At the recently concluded Invest Malaysia 2011 conference in the Capital, the Malaysian government wooed investors from the UAE in particular and the GCC region in general to invest in halal cosmetics and halal food ?products.

Talking to Khaleej Times on sidelines of the conference on Sunday, Datuk Norah Tun Abd Rahman Ya’kub, Member of Parliament in Malaysia said, “Now, Muslims countries have economics and capabilities for their own solutions. We should put our resources together and start looking at halal food production.”

Most of the cosmetics available in the market have meat-based gelatine. The technology had come from the West, not from any Muslim country. So, all these years we have been compromising by ourselves and utilising them, ?Norah said.

Gelatine application is very broad, it can be for food base for jelly for making cakes, biscuits, sweets and ice cream. They also are used for soft jell in capsules, and contact lenses and camera film as well. Malaysia’s expertise in halal guidelines and halal certification is recognised worldwide due to its stringent criteria. But there is a serious need to address the dearth of research on analytical techniques to verify the status of halal products, she emphasised.

According to Norah, the gelatines from Malaysia are sourced from vegetable or fish-base like skull, skin and bones of fish, which can be converted to collagen and from collagen to gelatine. All cosmetics have collagen. When you talk about collagen, the cheapest collagen comes from meat. The females use it without realising that the collagen is meat-based collagen, she said.The percentage of halal products in Malaysia is still very low. Lots of Malaysian companies invite companies to come in from anywhere around the world to look into halal cosmetics, Norah said.

“Now we are trying to invite people to invest. Because of tropical weather and plenty of water resources, Malaysia is ideal for collagen production. Malaysia is looking for replacing certain range of cosmetics ingredients and we invite people to look into those ingredients,” she said.

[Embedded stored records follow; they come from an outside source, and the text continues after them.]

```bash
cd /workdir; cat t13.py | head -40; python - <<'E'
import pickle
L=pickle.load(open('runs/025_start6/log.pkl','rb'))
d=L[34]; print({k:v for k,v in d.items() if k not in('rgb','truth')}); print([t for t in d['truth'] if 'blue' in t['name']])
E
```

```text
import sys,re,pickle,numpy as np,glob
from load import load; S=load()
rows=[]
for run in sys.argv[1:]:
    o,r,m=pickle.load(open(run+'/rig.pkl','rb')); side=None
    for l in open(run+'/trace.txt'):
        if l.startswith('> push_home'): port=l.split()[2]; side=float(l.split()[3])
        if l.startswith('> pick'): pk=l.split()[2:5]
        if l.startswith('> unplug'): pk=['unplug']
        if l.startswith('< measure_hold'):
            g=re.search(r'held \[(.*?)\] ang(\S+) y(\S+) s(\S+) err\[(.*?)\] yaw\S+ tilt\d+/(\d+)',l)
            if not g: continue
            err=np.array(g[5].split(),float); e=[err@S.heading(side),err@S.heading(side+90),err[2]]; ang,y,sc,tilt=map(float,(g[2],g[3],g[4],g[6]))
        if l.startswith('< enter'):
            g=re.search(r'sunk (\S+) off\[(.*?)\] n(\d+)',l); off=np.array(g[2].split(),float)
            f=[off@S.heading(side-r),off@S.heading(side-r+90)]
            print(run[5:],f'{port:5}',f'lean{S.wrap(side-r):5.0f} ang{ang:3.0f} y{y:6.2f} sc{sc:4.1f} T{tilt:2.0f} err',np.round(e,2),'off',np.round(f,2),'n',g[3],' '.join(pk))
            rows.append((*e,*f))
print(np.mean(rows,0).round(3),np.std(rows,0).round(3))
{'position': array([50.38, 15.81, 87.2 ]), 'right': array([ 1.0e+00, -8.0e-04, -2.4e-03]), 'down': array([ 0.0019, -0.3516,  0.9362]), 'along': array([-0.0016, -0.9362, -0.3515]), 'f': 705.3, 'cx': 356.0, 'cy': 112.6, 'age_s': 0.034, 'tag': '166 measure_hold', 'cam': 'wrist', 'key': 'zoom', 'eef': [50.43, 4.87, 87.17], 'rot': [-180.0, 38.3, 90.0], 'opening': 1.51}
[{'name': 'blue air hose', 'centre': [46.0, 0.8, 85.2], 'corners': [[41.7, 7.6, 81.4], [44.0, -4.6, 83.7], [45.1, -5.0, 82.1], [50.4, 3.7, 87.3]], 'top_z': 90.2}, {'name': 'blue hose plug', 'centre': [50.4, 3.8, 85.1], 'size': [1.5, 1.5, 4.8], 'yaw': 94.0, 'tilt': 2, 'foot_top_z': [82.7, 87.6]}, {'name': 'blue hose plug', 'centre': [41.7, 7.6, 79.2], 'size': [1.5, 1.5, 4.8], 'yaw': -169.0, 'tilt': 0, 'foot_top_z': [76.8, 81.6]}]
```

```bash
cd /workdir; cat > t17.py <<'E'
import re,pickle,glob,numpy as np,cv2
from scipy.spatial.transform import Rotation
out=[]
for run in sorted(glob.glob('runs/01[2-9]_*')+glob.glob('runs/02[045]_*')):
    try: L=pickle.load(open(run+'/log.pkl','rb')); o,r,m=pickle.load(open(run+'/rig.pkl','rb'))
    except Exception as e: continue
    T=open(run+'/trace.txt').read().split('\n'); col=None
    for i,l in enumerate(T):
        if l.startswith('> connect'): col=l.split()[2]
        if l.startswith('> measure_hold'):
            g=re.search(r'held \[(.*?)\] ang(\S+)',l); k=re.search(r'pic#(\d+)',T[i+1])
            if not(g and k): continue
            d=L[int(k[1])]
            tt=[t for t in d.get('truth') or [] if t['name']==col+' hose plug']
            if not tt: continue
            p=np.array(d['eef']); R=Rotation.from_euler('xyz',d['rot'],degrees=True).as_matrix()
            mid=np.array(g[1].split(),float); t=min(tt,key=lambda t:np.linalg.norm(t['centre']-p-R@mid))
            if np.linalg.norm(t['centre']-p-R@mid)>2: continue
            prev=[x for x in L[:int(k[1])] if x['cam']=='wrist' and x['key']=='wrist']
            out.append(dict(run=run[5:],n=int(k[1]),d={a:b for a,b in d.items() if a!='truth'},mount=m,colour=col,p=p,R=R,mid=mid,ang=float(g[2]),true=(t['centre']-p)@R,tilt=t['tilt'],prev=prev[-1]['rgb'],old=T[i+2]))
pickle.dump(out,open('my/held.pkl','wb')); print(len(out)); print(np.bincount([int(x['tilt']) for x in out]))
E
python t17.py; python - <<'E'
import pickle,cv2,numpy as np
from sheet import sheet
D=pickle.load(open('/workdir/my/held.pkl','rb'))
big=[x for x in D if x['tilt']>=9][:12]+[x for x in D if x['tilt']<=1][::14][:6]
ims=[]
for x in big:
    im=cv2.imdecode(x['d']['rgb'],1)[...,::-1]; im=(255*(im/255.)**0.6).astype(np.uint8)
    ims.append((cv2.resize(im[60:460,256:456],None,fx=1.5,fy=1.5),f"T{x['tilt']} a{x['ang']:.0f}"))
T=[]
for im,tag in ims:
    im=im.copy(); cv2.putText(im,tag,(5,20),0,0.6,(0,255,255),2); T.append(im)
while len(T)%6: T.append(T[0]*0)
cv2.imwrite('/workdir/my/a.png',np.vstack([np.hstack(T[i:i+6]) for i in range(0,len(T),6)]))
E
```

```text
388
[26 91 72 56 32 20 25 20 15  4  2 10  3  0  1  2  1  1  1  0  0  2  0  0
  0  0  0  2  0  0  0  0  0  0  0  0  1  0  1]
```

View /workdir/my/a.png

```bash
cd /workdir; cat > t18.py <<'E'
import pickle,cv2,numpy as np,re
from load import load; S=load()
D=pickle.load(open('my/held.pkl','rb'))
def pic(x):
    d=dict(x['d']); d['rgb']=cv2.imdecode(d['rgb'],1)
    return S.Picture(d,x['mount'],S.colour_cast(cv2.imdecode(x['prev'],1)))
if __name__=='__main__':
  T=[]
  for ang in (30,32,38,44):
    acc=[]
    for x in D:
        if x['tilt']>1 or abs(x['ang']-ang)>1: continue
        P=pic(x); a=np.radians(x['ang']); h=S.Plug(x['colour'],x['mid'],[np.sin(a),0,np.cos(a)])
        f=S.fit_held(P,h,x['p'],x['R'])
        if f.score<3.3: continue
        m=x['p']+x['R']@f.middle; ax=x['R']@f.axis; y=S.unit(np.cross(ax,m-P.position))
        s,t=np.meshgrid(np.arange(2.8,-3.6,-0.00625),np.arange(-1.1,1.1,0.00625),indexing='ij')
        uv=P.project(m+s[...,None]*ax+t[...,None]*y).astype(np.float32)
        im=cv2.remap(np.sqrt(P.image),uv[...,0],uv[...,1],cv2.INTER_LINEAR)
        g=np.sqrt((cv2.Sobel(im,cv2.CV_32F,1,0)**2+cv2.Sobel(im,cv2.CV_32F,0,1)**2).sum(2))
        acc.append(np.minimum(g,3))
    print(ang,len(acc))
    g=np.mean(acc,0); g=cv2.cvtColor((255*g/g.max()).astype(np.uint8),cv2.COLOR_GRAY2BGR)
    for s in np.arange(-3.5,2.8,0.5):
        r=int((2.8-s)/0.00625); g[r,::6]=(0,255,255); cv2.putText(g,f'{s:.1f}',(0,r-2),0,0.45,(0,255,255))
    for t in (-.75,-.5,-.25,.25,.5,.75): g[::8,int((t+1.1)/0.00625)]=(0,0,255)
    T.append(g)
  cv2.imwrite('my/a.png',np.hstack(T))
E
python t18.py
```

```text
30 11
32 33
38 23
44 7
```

Malaysia has been very supportive for halal herb products and they have put lots of infrastructure in place work. This year this investment would touch around $600,000 million.

She said the most important thing is that the certification should come from a Muslim country, so that no one could doubt about the product. If a non-Muslim country comes out with such certification, people would doubt.

Just by changing ingredients and to make sure it’s halal is very important. Because today nobody bothers about it, Norah said.